In other heart attack cases, the EKG reveals little. In that case, physicians must rely on a detailed clinical history and blood tests. The most useful test looks for the presence of an enzyme called CK-MB that leaks into blood from damaged heart tissues. Existing tests for CK-MB take five to six hours and are about 50% accurate in diagnosing heart attacks.

Because of this lag in diagnosis, many patients with chest pain are admitted to intensive care by physicians practicing what Loma Linda’s Shah calls “defensive medicine.” No more than 30% of those admitted are having heart attacks. Studies have shown that the cost of this excess hospitalization is about $4 billion a year.

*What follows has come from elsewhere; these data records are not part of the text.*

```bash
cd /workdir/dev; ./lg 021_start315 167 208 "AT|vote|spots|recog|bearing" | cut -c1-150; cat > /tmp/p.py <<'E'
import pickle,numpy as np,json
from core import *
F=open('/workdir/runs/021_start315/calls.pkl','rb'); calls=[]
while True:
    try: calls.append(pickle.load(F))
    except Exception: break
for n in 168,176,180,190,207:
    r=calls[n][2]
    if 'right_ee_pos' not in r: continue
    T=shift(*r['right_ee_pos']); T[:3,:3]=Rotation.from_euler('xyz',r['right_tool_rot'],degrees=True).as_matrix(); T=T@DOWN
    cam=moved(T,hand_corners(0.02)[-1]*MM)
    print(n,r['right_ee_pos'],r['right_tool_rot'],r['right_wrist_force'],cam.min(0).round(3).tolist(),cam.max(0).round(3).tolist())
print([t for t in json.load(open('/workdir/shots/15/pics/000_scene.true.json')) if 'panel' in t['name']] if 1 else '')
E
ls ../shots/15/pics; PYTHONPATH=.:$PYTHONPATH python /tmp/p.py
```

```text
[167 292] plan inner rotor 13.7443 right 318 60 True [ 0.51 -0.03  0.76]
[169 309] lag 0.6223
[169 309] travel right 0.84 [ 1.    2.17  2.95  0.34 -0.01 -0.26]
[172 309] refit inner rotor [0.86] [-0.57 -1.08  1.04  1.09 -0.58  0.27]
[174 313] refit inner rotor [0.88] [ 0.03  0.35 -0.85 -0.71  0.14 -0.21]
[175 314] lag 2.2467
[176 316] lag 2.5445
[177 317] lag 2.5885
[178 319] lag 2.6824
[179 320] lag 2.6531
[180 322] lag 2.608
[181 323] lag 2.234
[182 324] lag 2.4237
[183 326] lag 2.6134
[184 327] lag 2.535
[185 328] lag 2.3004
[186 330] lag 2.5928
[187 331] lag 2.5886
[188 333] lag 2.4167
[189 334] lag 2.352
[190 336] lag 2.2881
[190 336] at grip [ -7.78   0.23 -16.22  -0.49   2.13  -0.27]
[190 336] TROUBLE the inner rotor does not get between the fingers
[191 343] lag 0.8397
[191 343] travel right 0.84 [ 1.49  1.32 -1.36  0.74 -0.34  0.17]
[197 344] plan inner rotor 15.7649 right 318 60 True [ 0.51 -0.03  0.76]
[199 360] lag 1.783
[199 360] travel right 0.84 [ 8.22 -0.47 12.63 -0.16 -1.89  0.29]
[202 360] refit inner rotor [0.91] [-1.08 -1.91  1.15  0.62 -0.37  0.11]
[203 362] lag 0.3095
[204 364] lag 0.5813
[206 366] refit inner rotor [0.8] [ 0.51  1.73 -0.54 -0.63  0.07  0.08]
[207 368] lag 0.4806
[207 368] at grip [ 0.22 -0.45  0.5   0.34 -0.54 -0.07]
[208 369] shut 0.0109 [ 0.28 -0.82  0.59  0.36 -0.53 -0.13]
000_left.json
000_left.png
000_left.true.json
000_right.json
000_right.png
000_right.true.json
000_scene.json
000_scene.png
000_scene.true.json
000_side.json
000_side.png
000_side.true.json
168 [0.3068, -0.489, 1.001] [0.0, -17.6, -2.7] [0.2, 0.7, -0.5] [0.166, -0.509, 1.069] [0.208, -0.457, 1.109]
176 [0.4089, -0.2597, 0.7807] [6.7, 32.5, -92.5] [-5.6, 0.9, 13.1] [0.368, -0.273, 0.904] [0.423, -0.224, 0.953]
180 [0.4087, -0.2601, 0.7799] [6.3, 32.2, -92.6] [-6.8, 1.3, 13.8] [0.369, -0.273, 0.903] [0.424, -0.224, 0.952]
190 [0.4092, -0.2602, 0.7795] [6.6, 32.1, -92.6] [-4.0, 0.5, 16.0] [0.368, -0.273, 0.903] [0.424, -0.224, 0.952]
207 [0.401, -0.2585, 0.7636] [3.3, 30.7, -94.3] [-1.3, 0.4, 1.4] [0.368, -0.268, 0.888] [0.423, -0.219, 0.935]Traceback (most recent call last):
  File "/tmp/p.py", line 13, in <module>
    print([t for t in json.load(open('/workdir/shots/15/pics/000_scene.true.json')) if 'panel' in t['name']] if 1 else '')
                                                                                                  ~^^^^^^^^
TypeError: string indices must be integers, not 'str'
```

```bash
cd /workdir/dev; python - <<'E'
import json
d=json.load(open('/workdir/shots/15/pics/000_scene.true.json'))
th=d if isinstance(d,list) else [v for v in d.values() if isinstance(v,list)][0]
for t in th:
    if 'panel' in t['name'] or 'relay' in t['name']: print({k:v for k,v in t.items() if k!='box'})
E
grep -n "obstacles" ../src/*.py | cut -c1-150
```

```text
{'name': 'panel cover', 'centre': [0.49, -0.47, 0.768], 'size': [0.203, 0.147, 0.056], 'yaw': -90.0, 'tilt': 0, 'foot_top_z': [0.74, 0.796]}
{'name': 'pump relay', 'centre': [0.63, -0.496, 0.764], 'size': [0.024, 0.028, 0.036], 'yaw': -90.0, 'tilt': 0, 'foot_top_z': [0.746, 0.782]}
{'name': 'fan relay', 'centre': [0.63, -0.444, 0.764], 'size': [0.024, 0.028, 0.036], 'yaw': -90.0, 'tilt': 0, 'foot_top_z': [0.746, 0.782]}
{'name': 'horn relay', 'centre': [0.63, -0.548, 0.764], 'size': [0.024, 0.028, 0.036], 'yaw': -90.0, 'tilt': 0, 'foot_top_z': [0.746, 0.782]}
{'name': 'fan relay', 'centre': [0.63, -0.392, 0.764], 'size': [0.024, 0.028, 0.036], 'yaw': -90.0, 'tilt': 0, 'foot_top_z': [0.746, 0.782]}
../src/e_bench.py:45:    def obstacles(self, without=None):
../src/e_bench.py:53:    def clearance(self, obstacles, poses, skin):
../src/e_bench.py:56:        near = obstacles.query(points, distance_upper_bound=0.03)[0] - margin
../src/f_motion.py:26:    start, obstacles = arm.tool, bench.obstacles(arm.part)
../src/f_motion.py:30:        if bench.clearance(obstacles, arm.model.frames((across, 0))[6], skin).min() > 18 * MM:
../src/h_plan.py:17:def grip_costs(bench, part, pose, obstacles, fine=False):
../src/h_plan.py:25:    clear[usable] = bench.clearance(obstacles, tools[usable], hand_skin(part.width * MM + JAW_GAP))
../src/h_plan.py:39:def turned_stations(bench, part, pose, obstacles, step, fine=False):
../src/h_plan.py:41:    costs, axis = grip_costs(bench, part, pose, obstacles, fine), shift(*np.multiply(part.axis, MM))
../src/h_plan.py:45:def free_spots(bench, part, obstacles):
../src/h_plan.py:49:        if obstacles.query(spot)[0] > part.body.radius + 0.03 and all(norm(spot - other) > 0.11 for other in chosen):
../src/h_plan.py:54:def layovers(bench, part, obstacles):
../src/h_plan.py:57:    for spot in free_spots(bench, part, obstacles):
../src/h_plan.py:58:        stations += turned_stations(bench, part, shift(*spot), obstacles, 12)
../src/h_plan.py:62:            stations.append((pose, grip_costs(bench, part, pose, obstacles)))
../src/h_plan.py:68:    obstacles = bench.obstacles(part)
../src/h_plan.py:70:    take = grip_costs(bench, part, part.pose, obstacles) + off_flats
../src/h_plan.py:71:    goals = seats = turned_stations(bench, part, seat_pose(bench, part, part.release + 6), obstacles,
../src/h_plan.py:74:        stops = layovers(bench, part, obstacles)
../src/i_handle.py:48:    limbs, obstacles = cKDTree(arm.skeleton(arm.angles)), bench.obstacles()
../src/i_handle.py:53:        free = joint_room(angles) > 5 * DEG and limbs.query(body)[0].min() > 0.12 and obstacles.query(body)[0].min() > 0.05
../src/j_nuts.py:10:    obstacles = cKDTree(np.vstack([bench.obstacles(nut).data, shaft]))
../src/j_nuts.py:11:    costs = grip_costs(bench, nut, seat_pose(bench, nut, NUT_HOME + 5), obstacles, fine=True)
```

Dr. Robert Roberts and his colleagues at Baylor have developed a new, 25-minute test that can detect an unusual form of CK-MB produced in heart attacks at the extremely low concentrations present shortly after an attack. The test is manufactured by Helena Laboratories Inc. of Beaumont, Tex., and has been approved by the Food and Drug Administration for monitoring the progress of heart attack victims.

Roberts, Puleo and their colleagues studied 1,110 patients who came to the emergency room of Ben Taub General Hospital in Houston with heart symptoms, testing blood for CK-MB every 30 to 60 minutes for at least six hours. They found that it was 93.9% accurate in identifying those patients who had heart attacks, compared to only 48% for the conventional CK-MB test. It was 96.2% accurate in identifying those who did not have a heart attack.

“Until now,” Roberts said, “we had no great reason to make a diagnosis in two to four hours because we didn’t have treatments. Now we know that time is muscle and we have clot-busters to save (heart) muscle, so we have a greater impetus for early diagnosis. This allows us to do it.”